Gwendoline Lefebvre, pdte Lobby Européen des Femmes
Le Lobby Européen des Femmes, collectif dont le siège est basé à Bruxelles et qui rassemble plus de 2 000 organisations de femmes et féministes, a publié un
manifeste en vue des élections européennes 2019. "Au niveau de l'UE, il y a eu très peu d'avancées depuis 10 ans sur les droits des femmes. Moins de 1% des fonds structurels et d'investissement de l'UE sont consacrés à l'égalité femmes-hommes, comme le soulignait l'EIGE (European institute gender equality) qui a publié à l'automne 2017 un rapport intitulé 'l'Egalité mérite plus que 1%'. Cet institut disait que l'égalité avançait "à pas d'escargot". Au niveau de l'écart de salaire, on reste à un écart de 16% mais au niveau des pensions de retraite, on est à 40%, ce qui est incroyable !"
"On aimerait par exemple qu'il existe une directive européenne sur les violences faites aux femmes, ce qui n'existe pas actuellement.
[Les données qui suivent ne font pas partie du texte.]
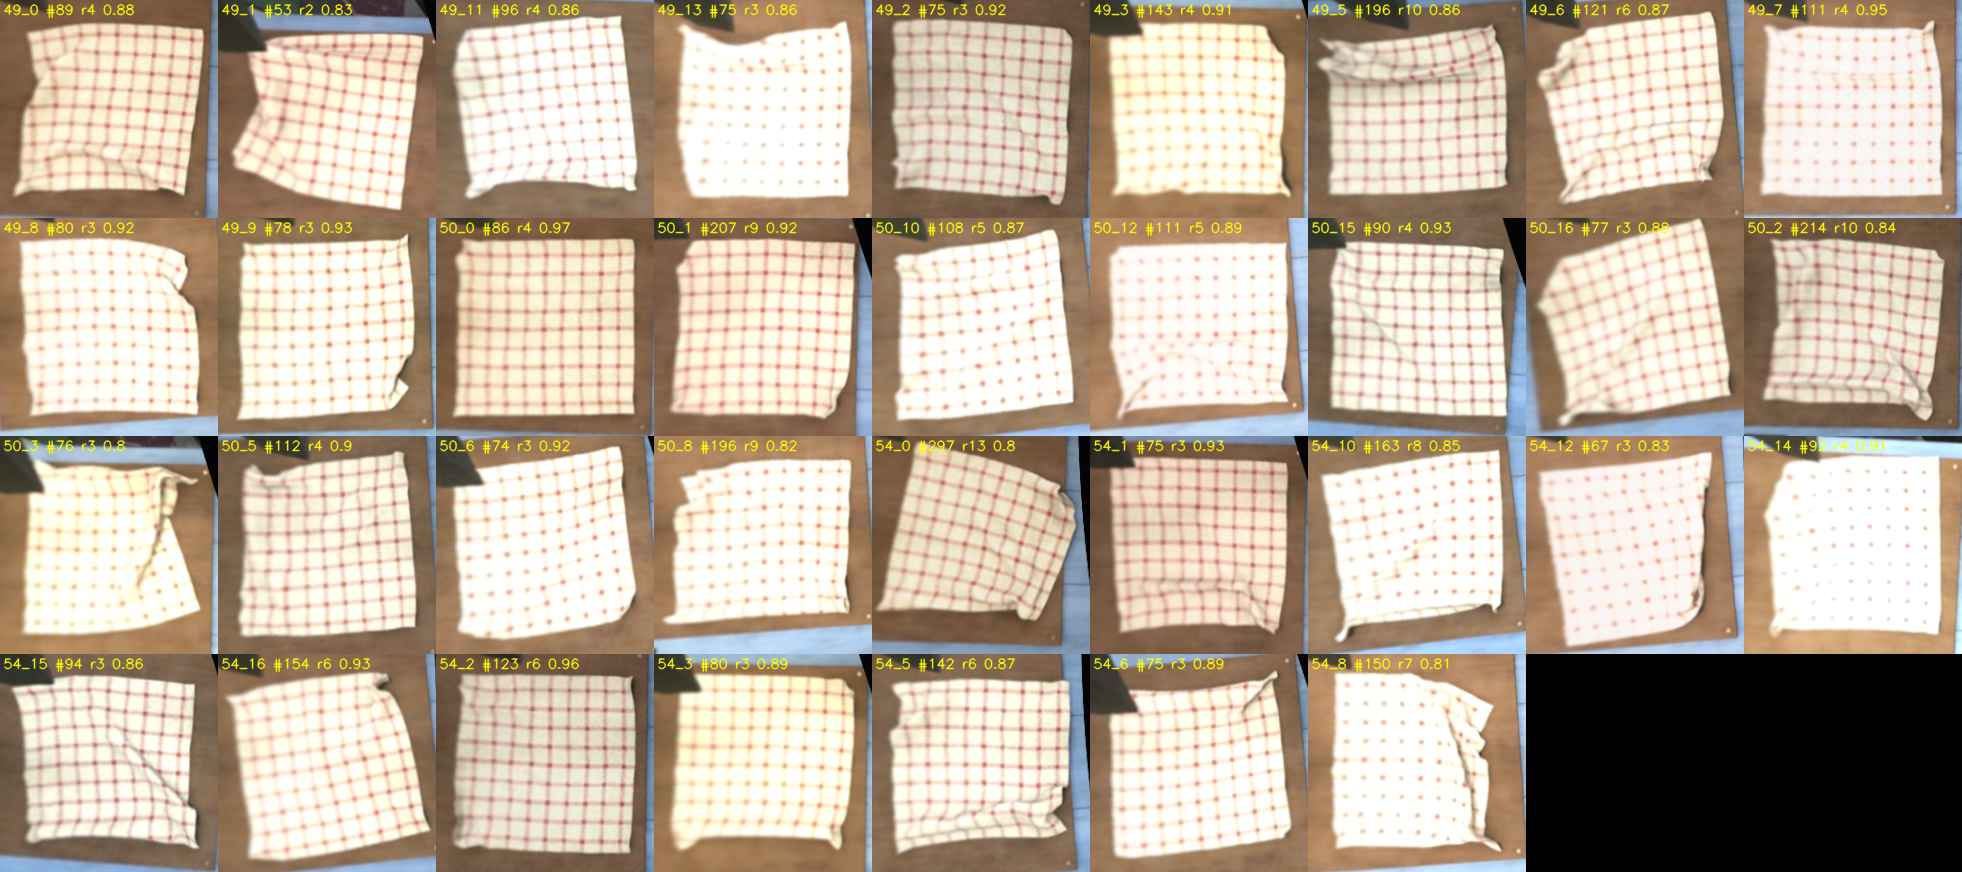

On aimerait que l'UE ratifie et mette en place la convention du Conseil de l'Europe sur la prévention et la lutte contre les violences conjugales, connue sous le nom de Convention d'Istanbul. Ce serait un geste fort de l'Union européenne. Mais cela apparaît compromis actuellement avec la montée des courants réactionnaires et conservateurs défendant la famille traditionnelle, sur les droits sexuels et reproductifs", ajoute Gwendoline Lefebvre.
"On regrette aussi que les progressistes ne s'intéressent pas plus à ces débats au sein de l'Europe alors que l'UE apporte justement plein de choses dans la vie de tous les jours. Lorsqu'une directive est votée, elle est mise en place dans les droits nationaux des pays et elle a un pouvoir contraignant. L'égalité des femmes et des hommes est inscrite dans le Traité de Lisbonne, ça devrait donc être au centre des discussions", conclut-elle.
Autant de constats et d'attentes qui assombrissent le tableau d'une Europe présentée comme un espace dans lequel les femmes étaient (jusqu'ici) les mieux protégées au monde. Cette "belle" Europe, qui tire son nom de cette déesse phénicienne enlevée contre son gré et sexuellement abusée par un dieu sans scrupules... Il y a des mythes qu'on préfèrerait laisser à la mythologie.